For those just embarking on the journey of raising finance, the vital question is what type and class of shares are you willing to offer investors? Are you aware of these and how to select them based on your plans for the business?

Ideally you’d identify from the outset in your business plan, the need for investment and when it will be required. Then make sure you work with your accountant to understand if tax breaks such as the Enterprise Investment Scheme (EIS) and Seed Enterprise Investment Scheme are applicable. These could potentially be applied to help you in your pitch to would be investors.

If you already have investors on board, you may need to revisit exactly what you offered them with your accountant or lawyer. You can make changes to share capital after incorporation if needed. However, this requires extensive planning and could prove expensive as it requires a redrafting of the legal documents that govern the ownership and rights in a limited company.

2. Understand your shareholders rights

If you don’t have a financial and/or legal background then you’ll need to take advice as to exactly what your shareholders legal rights entail. This is particularly vital when considering scenarios where you’ll need to allocate investment into the business or key decisions need to be undertaken as to the strategic direction of the enterprise.

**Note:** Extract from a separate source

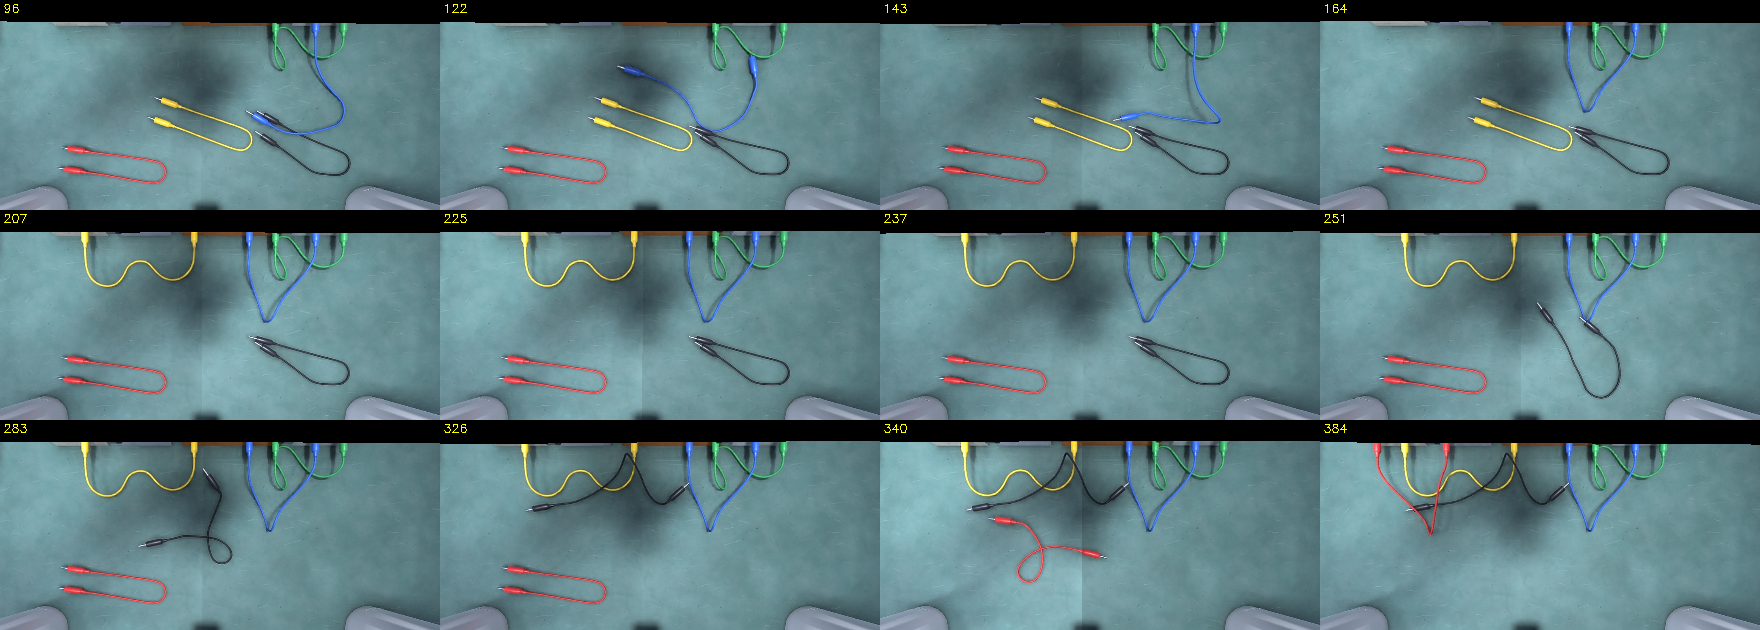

Generally shareholders rights refer to their specific privileges that are governed by the laws of the country your business operates out of. Depending on the articles of association, these can include the right to:
• Share in the profitability, income and assets of the business
• Influence and/or even control over management selection
• Purchase newly issued shares before other new investors
• Vote in general meetings

3. Take control and manage the relationship

Early on, be sure to manage expectations by providing a clear vision of where you are going and some form of timeframe for getting there. Doing this provides clarity and ensures everyone is on the same page as to the direction of travel for the enterprise. You need them to buy into what you see as the path to growth and possibly even an exit plan if you have one.

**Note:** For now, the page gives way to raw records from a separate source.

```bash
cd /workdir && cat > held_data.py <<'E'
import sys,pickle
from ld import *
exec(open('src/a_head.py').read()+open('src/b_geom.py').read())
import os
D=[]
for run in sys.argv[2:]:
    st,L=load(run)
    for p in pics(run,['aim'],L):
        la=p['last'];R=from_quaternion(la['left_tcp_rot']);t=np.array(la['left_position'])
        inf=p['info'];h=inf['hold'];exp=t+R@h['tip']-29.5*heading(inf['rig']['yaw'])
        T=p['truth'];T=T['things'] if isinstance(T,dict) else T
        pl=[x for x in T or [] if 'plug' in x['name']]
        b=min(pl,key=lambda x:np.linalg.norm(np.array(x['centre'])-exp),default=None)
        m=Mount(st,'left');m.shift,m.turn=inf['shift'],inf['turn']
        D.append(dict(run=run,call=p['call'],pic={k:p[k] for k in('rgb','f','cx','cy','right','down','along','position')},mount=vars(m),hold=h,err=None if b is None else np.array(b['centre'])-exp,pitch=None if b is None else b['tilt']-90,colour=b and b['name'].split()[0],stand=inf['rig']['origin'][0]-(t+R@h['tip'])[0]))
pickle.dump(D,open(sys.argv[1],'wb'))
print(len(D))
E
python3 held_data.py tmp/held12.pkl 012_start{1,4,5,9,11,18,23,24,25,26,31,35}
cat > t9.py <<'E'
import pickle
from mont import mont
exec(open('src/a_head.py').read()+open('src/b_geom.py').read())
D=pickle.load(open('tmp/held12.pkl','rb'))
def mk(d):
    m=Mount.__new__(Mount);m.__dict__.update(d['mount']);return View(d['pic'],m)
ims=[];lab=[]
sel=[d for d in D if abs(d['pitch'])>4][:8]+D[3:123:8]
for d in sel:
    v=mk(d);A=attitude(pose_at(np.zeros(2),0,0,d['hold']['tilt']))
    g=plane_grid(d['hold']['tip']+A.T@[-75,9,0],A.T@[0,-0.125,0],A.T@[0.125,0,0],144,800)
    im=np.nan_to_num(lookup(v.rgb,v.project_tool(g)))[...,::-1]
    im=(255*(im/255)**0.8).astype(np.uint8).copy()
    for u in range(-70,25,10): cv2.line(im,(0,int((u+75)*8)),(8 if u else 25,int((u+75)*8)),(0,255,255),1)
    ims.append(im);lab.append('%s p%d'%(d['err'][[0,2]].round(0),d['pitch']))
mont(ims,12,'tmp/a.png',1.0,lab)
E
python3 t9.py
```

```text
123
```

Draw upon your accountant’s experience of having done this with other entrepreneurs. They can provide you with guidance on when and what should and possibly shouldn’t be shared with investors. Setting clear expectations from the start will likely save time, effort and frustration of having to revisit such matters later down the business path.

4. Communicate effectively

The building blocks of a mutually advantageous relationship are formed through consistent communication. It may seem like common sense but unfortunately the obvious things all too often get lost in business. At its simplest this is a case of providing investors with regular management reports and keeping them informed as to financial performance and progress towards set goals.

Again, work closely with your accountant to leverage their knowledge and experience of working with other clients, in helping you prepare reports that your investors will want and need. This combined with bi-monthly, or quarterly meetings should provide your backers with sufficient insight and a sense of involvement in proceedings.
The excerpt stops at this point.